To me, all sides in a trade should be saying to themselves, “you know, we’re happy with the return,but we really hated to give up Player XYZ.” In this trade, not su much.
The Dodgers clearly had soured on LaRoche, and their other contribution was a Low A pitcher with arm trouble. As for the Red Sox…I live in New England, work among Sox fans, and listen to the sports talk radio here. No one…NO ONE – not in the organization or fan base – was the least bit mournful over losing Hansen and Moss.
If you’re LA, you can’t believe your good fortune – you get Manny Ramirez and all you give up is a guy you have zero faith in and a pitcher light years from the show. If you’re Boston, you’re thinking of NH, this guy’s even dumber than the one who gave us Mike Gonzalez as a throw-in for Brandon Lyon – Jason Bay for Hansen and Moss? Not as bad as A-Ram and Lofton for Jose Hernandez and Bobby Hill, perhaps, but basically a whole lotta nothing for a whole lotta something.
Now, what the other teams and their fans think is irrelevant if the trade works out for the bucs, but so far, we’re nowhere close to that.
No one can point to any comments I’ve made that have bashed this trade. And yes, I understand the rationale, just as I did at the time it was made. So, I don’t need any tedious explanations about Bay’s impending FA blah blah blah. There’s a difference between theory and execution. Littlefield had no understanding of the correct theory, but still managed to pull off some decent trades. Oliver Perez and J-Bay for Brian Giles comes to mind*.

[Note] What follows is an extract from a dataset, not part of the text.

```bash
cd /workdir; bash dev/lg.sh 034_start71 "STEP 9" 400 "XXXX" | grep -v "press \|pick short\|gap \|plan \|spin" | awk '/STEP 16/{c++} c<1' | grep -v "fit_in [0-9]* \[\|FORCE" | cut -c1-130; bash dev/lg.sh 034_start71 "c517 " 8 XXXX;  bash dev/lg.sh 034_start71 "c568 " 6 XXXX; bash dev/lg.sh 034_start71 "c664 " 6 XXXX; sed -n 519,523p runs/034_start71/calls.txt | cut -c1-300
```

NH gets the theory, but gets too much credit for that alone. He also gets big points just for not being Littlefield – ironically, just as the early Littlefield did for not being Bonifay. At that time, he also was credited with having a plan, ,just as NH is now. Stockpile pitching and trade the excess for other needs. There was a not inconsiderable consensus at the time that tha was the right way to proceed.
So, theories and plans are fine, but it always boils down to execution. And yes, if LaRoche actually turns into a player, and Morris into anything more than a 4-5 starter, I’ll revise my opinion of this deal, but until and unless, the Bay trade will always be four quarters for a dollar, IMO . Thus, poor execution.
If the idea was to rebuild the farm system, one recuperating low A pitcher doesn’t contribute much. I have to think Boston and LA could have parted with some serious high A or AA prospects if they were desperate enough – and Boston in particular clearly was. I would have been way happier with Lars Anderson as part of the deal. If teams like LA and Boston are not willing to part with prospects, there’s no reason other teams (like the Pirates) are required to do business with them. We don’t need to be a feeder team, like the old KC A’s were for the Yankees.
But it’s all over now, and all we can do is hope that LaRoche ST 09 doesn’t = Paulino ST 07. And that Bryan Morris makes a rapid ascent thru the system.
*I realize that Littlefield fell bassackwards into success on that deal (having set his sights initially on josh barfield and x-man), but I’d rather be lucky and successful than right and holding a bag of crap.
You lost me at hello
what still sticks in my craw about the bay trade is that Boston and LA ended up with premier players and gave up very little in return.
I’m not even sure where to start. Any trade for Bay would not have netted a “premier” player (because we weren’t looking for one). A premier prospect, maybe, and in fact that is what Andy LaRoche was/is. Any trade of a premier player for prospects, by definition, cannot favor the receiver of the prospects at the time of the trade.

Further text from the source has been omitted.